Отряд судов, состоявший из корветов ‘Рында’ и ‘Новик’ и клипера ‘Пластун’, под командой флигель-адъютанта, капитана 1-го ранга А. А. Попова, имевшего свой брейд-вымпел на ‘Рынде’, возвращался из трехлетнего кругосветного плавания на родину и был уже в Финском заливе. 18 августа 1860 года эта маленькая эскадра, пользуясь свежим попутным ветром, неслась домой под всеми парусами, узлов по десяти в час. Еще день плавания, и все три товарища, плывшие из Копенгагена вместе, будут, наконец, в Кронштадте.
Нечего и прибавлять, что моряки, возвращавшиеся домой, были в самом радостном настроении.
Еще накануне с флагманского корвета был сделан сигнал: ‘Имеете время привести судно в порядок’, — и на всех судах эскадры прибрались: чистились, красились, мылись, скоблились, чтобы явиться домой в том нарядном, безукоризненном виде, каким вообще отличаются военные суда.
На ‘Пластуне’ в этот день приводили в порядок и вычищали крюйт-камеру, — небольшое, тщательно закрытое место в передней части судна, быстро наполняемое водой, в случае необходимости, — где хранятся порох, снаряды и всё, касающееся артиллерийского снабжения. Разумеется, были приняты все обычные меры предосторожности, обязательные в таких случаях: все огни были потушены на клипере, команда вызвана наверх, и в крюйт-камеру для ее очистки отправились заведующий ей артиллерийский унтер-офицер Савельев и пять человек матросов, которые работали там при особо устроенном, герметически закрытом фонаре, зажигаемом извне, под непосредственным наблюдением старшего офицера и ревизора.
К пяти часам пополудни все работы в крюйт-камере были окончены и, по показанию одного из немногих оставшихся в живых свидетелей, в ней еще находился лишь один унтер-офицер Савельев, — как в пять часов восемь минут раздался страшный взрыв…

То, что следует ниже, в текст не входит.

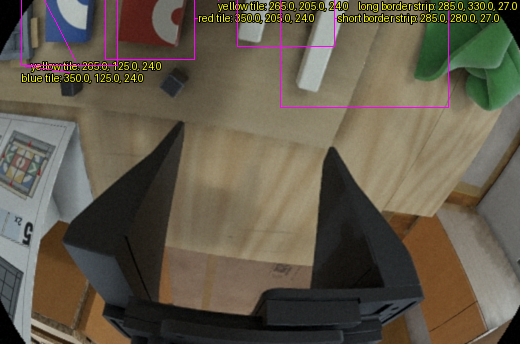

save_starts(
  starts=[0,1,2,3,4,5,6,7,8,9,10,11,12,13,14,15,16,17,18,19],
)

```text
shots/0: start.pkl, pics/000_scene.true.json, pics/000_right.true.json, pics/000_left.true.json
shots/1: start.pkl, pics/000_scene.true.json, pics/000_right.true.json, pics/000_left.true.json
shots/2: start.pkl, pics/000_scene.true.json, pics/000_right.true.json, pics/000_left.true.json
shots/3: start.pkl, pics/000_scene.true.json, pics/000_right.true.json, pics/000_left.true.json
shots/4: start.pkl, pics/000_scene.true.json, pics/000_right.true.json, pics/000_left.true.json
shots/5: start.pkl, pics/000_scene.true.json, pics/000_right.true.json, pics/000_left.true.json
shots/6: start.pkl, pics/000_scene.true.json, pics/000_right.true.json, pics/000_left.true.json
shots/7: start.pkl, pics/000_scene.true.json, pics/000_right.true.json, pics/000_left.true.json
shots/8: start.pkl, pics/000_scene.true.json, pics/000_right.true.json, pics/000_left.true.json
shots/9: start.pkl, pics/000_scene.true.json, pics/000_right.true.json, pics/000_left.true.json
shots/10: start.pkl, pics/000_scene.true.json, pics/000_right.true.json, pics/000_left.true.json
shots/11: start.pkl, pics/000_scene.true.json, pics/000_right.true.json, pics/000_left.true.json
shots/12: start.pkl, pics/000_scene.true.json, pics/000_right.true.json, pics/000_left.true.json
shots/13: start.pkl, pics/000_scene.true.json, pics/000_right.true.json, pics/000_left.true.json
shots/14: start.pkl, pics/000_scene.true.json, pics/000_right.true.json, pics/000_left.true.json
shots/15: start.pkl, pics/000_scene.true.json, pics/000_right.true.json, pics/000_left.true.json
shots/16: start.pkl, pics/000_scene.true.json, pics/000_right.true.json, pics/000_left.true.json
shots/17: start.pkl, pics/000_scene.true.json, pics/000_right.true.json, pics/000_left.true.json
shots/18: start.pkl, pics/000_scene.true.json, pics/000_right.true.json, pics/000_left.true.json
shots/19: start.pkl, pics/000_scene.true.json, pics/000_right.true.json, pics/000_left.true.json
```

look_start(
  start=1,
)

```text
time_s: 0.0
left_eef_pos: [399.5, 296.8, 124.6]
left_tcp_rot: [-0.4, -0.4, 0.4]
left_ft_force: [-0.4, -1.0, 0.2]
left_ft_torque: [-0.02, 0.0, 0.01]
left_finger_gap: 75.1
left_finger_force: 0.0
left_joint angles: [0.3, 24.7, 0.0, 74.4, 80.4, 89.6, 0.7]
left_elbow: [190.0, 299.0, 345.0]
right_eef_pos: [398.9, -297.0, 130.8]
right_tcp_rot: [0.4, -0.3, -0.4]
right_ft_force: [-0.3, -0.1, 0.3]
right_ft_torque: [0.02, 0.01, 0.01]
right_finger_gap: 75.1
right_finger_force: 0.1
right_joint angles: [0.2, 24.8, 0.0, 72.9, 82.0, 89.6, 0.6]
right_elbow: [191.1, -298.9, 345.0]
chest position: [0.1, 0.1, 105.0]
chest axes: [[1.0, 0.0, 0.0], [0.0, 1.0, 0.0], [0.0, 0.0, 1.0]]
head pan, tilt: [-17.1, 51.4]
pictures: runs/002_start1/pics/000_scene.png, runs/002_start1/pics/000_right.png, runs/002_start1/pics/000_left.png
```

‘Мы бросились наверх, — так описывает первый момент после взрыва бывший на ‘Новике’ доктор Вышеславцев, известный автор ‘Очерков кругосветного плавания пером и карандашом’, — ‘Пластун’ еще шел… Вся передняя его часть от грот-мачты была закрыта массой белого, тяжелого дыма, бригрот в клочках, грот-марсель и брамсель еще стояли… Страшная, незабвенная минута!… Но не было времени ужасаться или молиться, каждого из нас призывал долг — долг скорой помощи. Первый понял это наш капитан, и громкий голос его наэлектризировал людей, готовых броситься, казалось, за борт, чтобы подать помощь погибавшим товарищам… Мы в один момент спустились, едва положили руль на борт, все бросились на другую сторону, чтобы не потерять даже минуты, но ‘Пластуна’ уже не было… Дым непроницаемый, тяжелый поднялся от воды, поверхность которой грозно клокотала. Мы увидели на обломках дерев, на всплывших койках людей, по временам вскрываемых волнением. ‘Новик’, спустившись, быстро подошел к месту катастрофы и с невообразимой быстротой сбросил все шлюпки, в которые кинулись все, кому следовало быть на них’.
С момента взрыва клипер (вернее, часть его) пробыл на воде всего три минуты и затем исчез на глубине 70 сажен.
Благодаря быстроте, с которой бросились на помощь шлюпки с корветов ‘Рында’ и ‘Новик’, были спасены три офицера, доктор и 30 матросов. Погибли при взрыве и частью утопли: командир, старший офицер, ревизор и четыре офицера, всего 7 офицеров и 68 нижних чинов, в числе которых, разумеется, и артиллерийский унтер-офицер Савельев, игравший в этой гибели, как ходила молва, роль мстителя за жестокое с ним обращение командира и старшего офицера.
Трагическая гибель клипера произвела в то время потрясающее впечатление на моряков и вызвала массу толков. Как-то не верилось, чтобы на судне в эскадре А. А. Попова, известного во флоте своей энергией, настойчивостью и требовательностью, взрыв мог произойти от неосторожности при очистке крюйт-камеры. К тому же ‘Пластун’ был всегда в образцовом порядке, и командир его и старший офицер были педантические служаки. Вот почему в морском обществе циркулировали слухи об умышленности взрыва вместе с рассказами о жестоком будто бы обращении капитана и его помощника с командой и в особенности с артиллерийским унтер-офицером Савельевым.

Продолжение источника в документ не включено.